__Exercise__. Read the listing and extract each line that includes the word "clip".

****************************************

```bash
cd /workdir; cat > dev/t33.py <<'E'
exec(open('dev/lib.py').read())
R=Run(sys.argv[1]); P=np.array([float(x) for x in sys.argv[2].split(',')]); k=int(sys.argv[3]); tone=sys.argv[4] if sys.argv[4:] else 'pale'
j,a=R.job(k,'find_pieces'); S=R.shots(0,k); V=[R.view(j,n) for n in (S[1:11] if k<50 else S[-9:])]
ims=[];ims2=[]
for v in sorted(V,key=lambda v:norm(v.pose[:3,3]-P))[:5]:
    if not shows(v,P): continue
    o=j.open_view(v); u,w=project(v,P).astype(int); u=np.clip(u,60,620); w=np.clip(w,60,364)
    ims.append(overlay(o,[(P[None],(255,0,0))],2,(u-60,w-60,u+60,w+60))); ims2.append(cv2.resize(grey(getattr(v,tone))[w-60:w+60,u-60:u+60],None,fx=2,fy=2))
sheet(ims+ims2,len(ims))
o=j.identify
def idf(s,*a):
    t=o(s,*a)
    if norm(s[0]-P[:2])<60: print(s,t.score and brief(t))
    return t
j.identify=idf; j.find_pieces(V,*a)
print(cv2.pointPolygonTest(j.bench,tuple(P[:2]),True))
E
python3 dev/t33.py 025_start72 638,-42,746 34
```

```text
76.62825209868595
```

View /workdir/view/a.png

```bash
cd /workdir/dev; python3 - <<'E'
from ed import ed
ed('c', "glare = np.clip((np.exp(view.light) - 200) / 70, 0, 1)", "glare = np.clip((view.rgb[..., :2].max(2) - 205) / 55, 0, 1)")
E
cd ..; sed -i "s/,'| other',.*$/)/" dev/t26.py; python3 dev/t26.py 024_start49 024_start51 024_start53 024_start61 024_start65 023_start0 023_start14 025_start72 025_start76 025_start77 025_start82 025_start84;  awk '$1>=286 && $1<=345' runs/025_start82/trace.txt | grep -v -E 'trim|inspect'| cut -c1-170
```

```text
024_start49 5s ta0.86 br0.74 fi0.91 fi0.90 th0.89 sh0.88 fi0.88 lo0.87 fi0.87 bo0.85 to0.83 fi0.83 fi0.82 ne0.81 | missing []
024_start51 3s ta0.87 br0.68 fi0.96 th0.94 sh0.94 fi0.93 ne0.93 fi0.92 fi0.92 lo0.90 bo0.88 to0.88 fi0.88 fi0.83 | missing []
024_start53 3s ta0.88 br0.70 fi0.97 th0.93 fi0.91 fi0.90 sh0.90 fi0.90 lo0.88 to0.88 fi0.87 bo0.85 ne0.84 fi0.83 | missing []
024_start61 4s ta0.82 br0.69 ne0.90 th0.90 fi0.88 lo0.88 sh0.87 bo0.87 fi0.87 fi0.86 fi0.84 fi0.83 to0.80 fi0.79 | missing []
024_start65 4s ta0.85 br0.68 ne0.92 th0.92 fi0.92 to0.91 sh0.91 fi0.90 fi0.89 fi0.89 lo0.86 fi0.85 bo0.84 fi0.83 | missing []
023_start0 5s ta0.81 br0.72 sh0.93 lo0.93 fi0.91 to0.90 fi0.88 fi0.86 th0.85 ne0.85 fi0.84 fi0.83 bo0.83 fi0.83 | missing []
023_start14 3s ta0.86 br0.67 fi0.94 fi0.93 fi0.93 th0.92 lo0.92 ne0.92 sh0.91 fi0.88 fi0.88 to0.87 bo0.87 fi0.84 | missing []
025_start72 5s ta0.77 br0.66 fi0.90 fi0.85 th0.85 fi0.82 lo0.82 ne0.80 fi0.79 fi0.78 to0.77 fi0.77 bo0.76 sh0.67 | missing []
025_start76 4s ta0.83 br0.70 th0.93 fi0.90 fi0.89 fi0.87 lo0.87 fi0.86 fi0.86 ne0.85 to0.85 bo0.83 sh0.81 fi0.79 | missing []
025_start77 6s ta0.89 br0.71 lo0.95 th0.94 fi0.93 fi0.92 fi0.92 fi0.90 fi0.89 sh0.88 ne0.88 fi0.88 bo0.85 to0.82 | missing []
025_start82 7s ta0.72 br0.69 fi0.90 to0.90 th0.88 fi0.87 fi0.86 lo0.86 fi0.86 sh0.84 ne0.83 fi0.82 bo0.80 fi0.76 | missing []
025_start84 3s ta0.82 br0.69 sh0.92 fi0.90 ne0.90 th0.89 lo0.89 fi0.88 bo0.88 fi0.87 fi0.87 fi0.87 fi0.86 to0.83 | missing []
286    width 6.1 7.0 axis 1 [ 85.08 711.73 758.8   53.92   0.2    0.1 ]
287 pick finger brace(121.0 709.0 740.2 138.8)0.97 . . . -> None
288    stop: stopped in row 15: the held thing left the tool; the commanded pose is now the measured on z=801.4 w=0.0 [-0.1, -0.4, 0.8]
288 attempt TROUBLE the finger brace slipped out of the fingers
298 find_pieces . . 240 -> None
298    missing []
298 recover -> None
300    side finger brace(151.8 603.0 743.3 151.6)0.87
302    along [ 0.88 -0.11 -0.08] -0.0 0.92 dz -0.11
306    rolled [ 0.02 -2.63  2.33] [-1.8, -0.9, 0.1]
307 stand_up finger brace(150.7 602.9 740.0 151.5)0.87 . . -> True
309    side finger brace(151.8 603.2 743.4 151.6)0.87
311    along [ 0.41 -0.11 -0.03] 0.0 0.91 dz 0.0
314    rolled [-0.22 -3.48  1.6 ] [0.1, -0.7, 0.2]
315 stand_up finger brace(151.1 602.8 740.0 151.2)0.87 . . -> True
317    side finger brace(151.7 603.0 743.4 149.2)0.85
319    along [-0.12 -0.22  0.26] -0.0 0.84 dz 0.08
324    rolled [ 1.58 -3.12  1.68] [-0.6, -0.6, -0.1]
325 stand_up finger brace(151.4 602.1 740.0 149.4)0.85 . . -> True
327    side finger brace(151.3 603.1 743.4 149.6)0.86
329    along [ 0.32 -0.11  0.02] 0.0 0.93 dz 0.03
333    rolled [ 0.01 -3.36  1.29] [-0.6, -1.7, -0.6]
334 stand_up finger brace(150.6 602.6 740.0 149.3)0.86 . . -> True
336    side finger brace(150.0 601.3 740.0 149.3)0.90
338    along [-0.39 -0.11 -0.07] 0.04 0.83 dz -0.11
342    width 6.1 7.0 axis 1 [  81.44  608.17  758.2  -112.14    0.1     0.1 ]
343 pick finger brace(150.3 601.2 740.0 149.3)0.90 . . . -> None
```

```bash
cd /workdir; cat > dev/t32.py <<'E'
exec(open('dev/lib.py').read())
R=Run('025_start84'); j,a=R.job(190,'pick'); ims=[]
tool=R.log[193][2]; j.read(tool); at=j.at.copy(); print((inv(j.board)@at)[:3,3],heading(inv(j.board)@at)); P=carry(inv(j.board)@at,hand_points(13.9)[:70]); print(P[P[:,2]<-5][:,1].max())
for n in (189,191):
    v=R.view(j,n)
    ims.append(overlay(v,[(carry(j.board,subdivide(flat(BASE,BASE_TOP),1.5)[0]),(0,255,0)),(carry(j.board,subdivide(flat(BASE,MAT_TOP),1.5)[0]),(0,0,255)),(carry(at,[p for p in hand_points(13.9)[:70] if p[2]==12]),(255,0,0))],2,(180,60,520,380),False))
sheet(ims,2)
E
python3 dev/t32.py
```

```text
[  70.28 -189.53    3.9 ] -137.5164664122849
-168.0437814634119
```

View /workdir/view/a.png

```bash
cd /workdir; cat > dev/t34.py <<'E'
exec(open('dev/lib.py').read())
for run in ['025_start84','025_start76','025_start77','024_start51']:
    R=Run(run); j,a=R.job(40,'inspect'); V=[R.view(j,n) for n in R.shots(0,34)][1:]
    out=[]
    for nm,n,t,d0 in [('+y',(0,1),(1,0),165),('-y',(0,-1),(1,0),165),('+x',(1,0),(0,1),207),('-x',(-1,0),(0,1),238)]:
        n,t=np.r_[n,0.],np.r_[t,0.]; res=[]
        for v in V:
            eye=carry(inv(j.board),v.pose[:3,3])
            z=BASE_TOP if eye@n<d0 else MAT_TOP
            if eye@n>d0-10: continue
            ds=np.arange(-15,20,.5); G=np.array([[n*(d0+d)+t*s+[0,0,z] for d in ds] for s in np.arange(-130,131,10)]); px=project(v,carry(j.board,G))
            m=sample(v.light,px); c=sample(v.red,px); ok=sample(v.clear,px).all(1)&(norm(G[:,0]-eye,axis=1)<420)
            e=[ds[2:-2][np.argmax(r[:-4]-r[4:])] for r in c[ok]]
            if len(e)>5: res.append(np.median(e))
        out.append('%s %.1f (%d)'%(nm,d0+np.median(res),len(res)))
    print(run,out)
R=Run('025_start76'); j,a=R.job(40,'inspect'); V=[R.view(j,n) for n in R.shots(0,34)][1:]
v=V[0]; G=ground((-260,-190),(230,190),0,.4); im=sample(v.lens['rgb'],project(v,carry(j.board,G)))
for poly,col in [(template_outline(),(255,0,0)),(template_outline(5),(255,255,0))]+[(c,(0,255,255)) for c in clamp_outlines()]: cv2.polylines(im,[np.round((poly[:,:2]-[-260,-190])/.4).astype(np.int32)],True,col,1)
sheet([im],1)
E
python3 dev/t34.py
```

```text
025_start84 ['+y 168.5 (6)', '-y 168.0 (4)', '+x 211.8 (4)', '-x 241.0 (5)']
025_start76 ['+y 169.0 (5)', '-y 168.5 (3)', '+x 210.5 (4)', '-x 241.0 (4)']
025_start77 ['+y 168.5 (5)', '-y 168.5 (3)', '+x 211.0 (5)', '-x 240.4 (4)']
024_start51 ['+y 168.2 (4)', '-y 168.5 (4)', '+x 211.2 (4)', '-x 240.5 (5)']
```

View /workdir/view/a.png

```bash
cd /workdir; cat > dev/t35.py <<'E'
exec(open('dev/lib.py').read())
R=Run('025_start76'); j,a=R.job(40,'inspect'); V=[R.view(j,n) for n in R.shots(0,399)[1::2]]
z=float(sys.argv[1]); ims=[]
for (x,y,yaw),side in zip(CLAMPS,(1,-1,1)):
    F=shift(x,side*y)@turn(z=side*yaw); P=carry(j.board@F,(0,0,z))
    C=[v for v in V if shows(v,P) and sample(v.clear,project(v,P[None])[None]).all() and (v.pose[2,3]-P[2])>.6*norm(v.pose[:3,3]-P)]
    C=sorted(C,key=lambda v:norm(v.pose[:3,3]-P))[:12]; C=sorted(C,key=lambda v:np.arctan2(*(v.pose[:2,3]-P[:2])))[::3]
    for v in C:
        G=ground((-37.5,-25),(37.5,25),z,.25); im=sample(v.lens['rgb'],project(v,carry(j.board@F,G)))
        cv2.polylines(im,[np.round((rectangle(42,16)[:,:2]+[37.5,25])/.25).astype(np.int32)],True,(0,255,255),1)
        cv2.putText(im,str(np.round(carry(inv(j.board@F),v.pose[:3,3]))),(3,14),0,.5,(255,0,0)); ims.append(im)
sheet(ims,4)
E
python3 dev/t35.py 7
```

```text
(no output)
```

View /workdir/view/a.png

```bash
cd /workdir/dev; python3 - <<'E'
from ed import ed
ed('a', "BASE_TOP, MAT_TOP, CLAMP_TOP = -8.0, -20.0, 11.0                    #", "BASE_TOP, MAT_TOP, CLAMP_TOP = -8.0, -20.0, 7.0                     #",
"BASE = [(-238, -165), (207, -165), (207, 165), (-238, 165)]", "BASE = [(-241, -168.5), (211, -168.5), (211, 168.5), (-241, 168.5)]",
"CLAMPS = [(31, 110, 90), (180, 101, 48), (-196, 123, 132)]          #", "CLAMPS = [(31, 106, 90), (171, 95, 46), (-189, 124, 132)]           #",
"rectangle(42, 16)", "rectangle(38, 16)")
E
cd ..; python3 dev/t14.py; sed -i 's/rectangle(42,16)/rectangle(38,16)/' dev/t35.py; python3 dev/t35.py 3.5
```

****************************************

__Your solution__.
    o=j.open_view(v); u,w=project(v,P).astype(int); u=np.clip(u,60,620); w=np.clip(w,60,364)
ed('c', "glare = np.clip((np.exp(view.light) - 200) / 70, 0, 1)", "glare = np.clip((view.rgb[..., :2].max(2) - 205) / 55, 0, 1)")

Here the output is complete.